Yes, Marx had assumed price=value. His transformation tableau--which is a
mental model with no relation to actual prices or profit rates--begins with
this assumption only to show that price cannot be directly determined by
labor time; now that Marx has logically relaxed the assumption, he argues
that the cost prices with which he began would have to be modified to
indicate that the invested money sums could not have been determined by
the value of the means of production or (indirectly) the wage goods.

You argue then that we need to know the unit prices at which capitalists
would have purchased means of production and (indirectly) wage goods to
calculate the correct cost prices.

This is correct.

But it is neither rigorous nor analytical to have unit input prices
retroactively determined on the basis of the technical conditions (+one
distributive variable) by which output prices are being determined. Such
interation to consistency as you put it has no warrant. As Alan F has long
pointed out, it's unreasonable to remove one of the n equations this way.
As I said to Ajit, no solution to the underdetermination of the unit input
prices is better than an unreasonable one.

Now what happens if when looking at the tableau we realize--as Marx himself
emphasizes--that the cost prices as given could not be correct? I grant
that Marx cannot then calculate the correct average rate of profit and
prices of production, but I suggest that Marx had no such intention on the
basis of the transformation tableau. He meant only to logically turn the
Malthus critique upside down by showing that the average rate of profit not
only was not a factor additional to value in the determination of prices,
it was the main form in which the law of value asserts itself.

So if we don't require that unit input prices be the same as unit output
prices, it's true that on the basis of the information in the one period
transformation tableau we can't know what the real cost prices are and thus
we won't be able to calculate the correct average rate of profit and prices
of production.

But what we can understand perfectly well is the logic of Marx's Malthus
critique.

Moreover, even though Marx's mental model is underdetermined, Marx does
provide us conceptual tools by which to read offical national accounts
against the grain--Ajit never responded to Duncan's point that this, not a
theory of prices, is the point of the NI.

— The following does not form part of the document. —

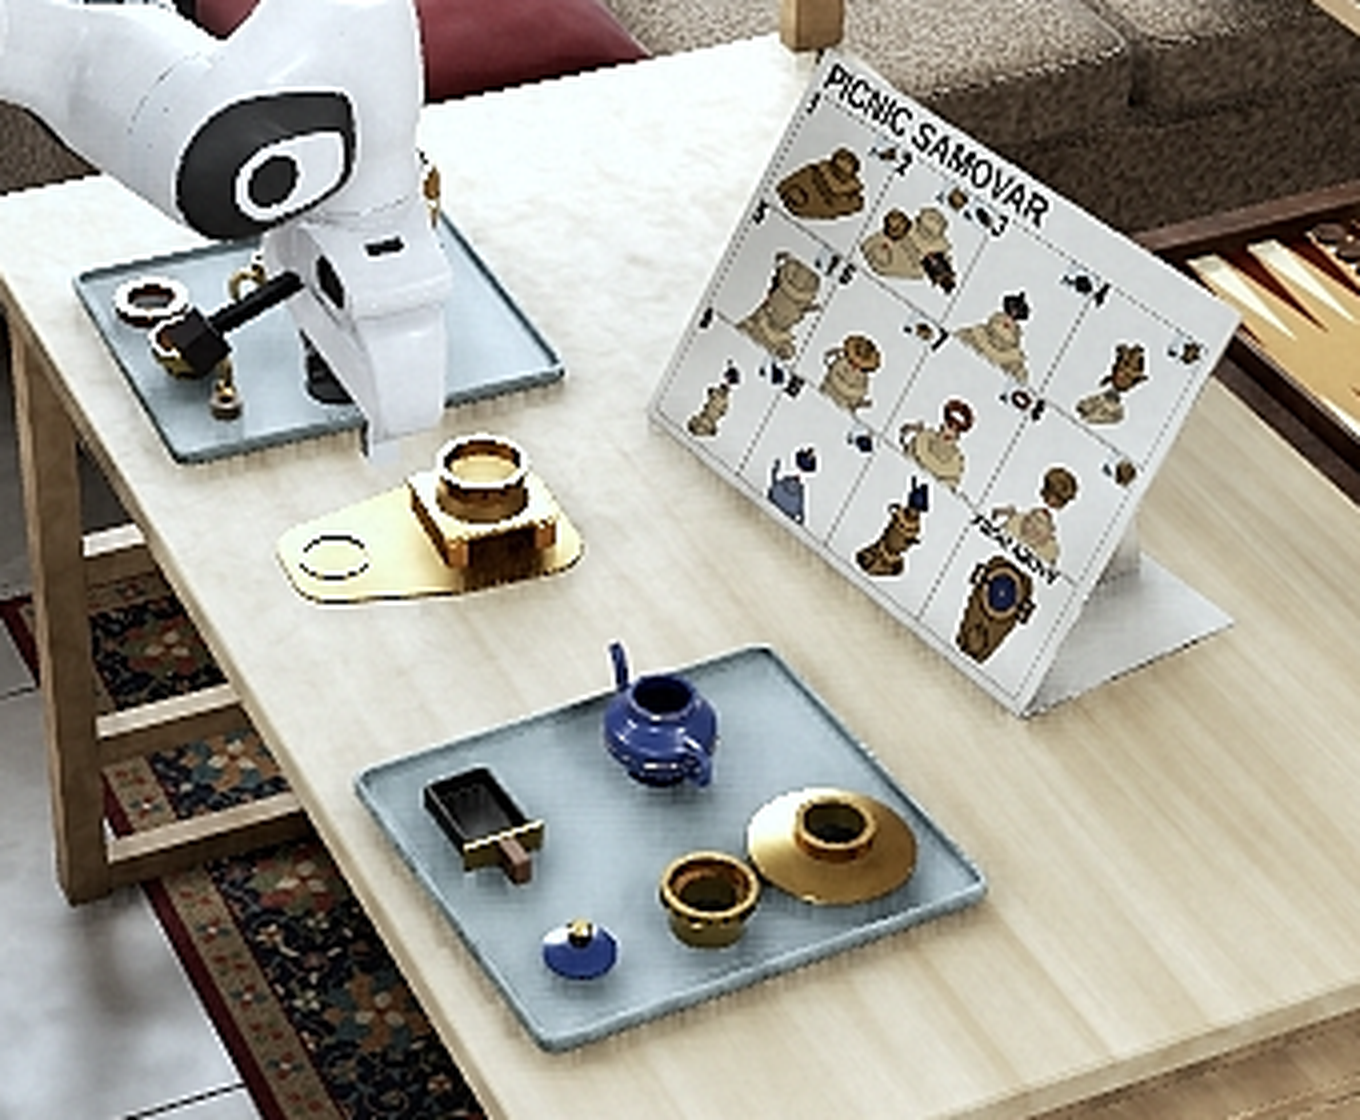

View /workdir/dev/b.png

 We can look at the annual product, make some estimate of the costs to the
capitalists (cost price), the mass of surplus value produced, the rate of
exploitation, the value composition of capital. If the profit rate shows
some secular trend, we can make some guesses as to what accounts for its
movement. We are now advised to construct some indicator variables for
underlying and unseen causes such as the VCC, s/v, turnover in accounting
for movements in the profit rate, though of course reduced interest rates
could have major impact without any effect on said causes in terms of which
the mass of sv produced is determined. The spike in the US profit rate
seems largely a result of this, itself a consequence of foreign capital
inflow secured in part through sheer political power.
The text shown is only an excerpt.